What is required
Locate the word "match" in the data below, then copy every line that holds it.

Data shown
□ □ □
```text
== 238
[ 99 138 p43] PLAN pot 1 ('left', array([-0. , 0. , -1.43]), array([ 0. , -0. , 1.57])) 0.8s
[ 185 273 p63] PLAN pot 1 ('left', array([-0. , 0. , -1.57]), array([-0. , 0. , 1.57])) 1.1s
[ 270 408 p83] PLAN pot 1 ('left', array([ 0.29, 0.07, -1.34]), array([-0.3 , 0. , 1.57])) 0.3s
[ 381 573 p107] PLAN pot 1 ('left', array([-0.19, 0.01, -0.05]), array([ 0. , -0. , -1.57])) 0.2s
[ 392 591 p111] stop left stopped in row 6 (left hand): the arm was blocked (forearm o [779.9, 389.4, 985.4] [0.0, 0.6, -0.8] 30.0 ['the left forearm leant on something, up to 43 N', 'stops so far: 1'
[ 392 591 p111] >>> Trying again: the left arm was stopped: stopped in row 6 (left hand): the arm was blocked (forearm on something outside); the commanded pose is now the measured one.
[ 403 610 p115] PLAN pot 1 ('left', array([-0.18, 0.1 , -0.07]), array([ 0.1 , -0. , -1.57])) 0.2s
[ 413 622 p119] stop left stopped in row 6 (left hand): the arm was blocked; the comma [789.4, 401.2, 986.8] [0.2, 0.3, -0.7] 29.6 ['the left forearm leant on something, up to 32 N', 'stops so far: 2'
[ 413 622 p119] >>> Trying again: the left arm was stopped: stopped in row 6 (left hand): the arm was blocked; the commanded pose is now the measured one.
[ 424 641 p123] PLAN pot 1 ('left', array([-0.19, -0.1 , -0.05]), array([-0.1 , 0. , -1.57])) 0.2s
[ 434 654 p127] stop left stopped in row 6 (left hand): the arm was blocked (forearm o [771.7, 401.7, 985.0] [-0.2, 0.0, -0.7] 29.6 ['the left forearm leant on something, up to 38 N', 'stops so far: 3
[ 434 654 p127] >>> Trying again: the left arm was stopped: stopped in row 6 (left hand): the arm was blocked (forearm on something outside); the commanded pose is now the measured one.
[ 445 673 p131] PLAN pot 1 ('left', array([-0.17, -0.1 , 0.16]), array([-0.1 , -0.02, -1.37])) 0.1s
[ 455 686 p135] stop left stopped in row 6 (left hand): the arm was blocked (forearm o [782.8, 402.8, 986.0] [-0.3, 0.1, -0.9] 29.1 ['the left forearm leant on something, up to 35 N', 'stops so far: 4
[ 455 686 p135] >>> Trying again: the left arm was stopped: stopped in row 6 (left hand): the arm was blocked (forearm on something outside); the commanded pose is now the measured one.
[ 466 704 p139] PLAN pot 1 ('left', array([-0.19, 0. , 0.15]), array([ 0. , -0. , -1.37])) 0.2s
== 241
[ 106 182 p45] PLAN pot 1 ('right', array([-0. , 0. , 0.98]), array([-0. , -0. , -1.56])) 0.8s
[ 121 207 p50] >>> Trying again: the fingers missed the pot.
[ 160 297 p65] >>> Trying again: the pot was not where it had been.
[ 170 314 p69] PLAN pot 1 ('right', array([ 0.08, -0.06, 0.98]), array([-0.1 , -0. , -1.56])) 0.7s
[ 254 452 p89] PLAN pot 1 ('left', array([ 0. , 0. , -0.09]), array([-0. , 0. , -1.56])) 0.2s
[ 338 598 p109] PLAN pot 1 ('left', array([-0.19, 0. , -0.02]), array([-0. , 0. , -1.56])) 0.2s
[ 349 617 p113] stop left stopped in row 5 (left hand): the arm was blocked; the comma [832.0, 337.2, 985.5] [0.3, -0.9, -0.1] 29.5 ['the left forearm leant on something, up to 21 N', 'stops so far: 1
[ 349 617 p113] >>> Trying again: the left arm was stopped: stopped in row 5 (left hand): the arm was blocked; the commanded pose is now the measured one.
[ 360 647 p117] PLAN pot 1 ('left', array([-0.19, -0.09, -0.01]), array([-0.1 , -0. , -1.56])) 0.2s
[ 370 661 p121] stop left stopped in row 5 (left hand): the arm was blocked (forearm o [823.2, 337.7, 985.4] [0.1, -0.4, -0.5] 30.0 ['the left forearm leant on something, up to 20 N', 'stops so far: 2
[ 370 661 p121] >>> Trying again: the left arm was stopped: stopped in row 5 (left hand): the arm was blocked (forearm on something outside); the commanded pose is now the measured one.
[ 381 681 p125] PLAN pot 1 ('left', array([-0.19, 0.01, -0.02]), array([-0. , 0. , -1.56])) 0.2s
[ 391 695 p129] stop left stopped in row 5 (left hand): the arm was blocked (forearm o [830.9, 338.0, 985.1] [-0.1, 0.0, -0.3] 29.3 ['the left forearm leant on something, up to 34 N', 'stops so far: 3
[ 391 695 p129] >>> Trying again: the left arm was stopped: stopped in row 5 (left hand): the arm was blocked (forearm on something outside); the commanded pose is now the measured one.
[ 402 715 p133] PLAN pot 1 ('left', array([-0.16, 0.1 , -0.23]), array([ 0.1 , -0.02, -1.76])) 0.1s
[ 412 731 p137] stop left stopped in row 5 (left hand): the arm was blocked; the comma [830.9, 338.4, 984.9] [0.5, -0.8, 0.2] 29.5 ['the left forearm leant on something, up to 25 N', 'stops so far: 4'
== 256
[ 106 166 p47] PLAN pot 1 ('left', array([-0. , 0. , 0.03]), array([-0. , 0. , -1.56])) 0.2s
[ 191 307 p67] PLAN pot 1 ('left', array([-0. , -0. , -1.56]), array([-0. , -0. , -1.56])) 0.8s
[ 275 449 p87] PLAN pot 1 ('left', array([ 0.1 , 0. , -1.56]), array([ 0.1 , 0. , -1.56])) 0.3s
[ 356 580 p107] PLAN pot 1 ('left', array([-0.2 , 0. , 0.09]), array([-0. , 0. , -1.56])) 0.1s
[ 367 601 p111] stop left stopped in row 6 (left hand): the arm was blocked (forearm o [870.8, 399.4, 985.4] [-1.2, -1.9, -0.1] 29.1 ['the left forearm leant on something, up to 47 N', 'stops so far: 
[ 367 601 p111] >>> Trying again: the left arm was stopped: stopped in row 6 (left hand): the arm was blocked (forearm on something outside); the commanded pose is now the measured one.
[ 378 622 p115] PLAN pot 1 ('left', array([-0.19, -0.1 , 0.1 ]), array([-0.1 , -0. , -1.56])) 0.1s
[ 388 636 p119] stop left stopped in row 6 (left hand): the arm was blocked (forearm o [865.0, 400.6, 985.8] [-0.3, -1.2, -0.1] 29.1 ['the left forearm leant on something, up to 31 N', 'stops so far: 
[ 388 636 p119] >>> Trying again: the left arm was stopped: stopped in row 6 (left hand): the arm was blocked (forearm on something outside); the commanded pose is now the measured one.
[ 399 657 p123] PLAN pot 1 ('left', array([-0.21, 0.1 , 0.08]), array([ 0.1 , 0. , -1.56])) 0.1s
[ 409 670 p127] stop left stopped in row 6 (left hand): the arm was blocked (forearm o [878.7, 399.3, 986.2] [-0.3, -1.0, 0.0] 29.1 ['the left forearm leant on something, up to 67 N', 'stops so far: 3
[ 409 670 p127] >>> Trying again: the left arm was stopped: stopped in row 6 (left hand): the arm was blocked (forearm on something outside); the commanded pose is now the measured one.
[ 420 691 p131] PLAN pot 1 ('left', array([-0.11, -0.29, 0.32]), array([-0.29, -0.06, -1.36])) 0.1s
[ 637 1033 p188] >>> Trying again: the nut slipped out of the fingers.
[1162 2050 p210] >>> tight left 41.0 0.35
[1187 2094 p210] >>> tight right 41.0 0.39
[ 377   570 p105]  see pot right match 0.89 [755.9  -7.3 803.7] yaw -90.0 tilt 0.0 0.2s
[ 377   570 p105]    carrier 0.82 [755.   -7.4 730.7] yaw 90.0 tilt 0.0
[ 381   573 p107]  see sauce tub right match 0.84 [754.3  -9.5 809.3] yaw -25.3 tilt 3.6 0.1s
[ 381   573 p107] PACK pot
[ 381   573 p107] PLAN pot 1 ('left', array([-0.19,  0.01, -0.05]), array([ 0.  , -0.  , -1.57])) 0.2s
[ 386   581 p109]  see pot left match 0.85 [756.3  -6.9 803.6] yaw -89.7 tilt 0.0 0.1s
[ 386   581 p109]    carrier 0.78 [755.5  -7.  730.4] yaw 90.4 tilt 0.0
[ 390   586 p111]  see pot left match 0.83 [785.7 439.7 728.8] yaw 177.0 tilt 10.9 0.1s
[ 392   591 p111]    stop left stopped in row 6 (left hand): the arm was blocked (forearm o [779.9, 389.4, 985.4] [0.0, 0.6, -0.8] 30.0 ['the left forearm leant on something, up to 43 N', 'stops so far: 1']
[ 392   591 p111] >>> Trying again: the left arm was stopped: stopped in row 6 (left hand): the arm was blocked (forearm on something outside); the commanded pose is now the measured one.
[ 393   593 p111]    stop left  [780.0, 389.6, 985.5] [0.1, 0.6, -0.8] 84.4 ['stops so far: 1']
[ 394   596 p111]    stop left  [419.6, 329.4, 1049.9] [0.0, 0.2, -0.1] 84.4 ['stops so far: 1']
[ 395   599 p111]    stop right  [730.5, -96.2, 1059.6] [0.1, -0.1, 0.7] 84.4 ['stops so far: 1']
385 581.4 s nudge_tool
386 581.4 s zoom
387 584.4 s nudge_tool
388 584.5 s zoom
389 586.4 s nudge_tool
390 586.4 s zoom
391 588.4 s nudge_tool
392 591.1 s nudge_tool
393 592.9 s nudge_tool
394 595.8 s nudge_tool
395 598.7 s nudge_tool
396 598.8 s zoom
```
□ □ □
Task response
[ 377   570 p105]  see pot right match 0.89 [755.9  -7.3 803.7] yaw -90.0 tilt 0.0 0.2s
[ 381   573 p107]  see sauce tub right match 0.84 [754.3  -9.5 809.3] yaw -25.3 tilt 3.6 0.1s
[ 386   581 p109]  see pot left match 0.85 [756.3  -6.9 803.6] yaw -89.7 tilt 0.0 0.1s
[ 390   586 p111]  see pot left match 0.83 [785.7 439.7 728.8] yaw 177.0 tilt 10.9 0.1s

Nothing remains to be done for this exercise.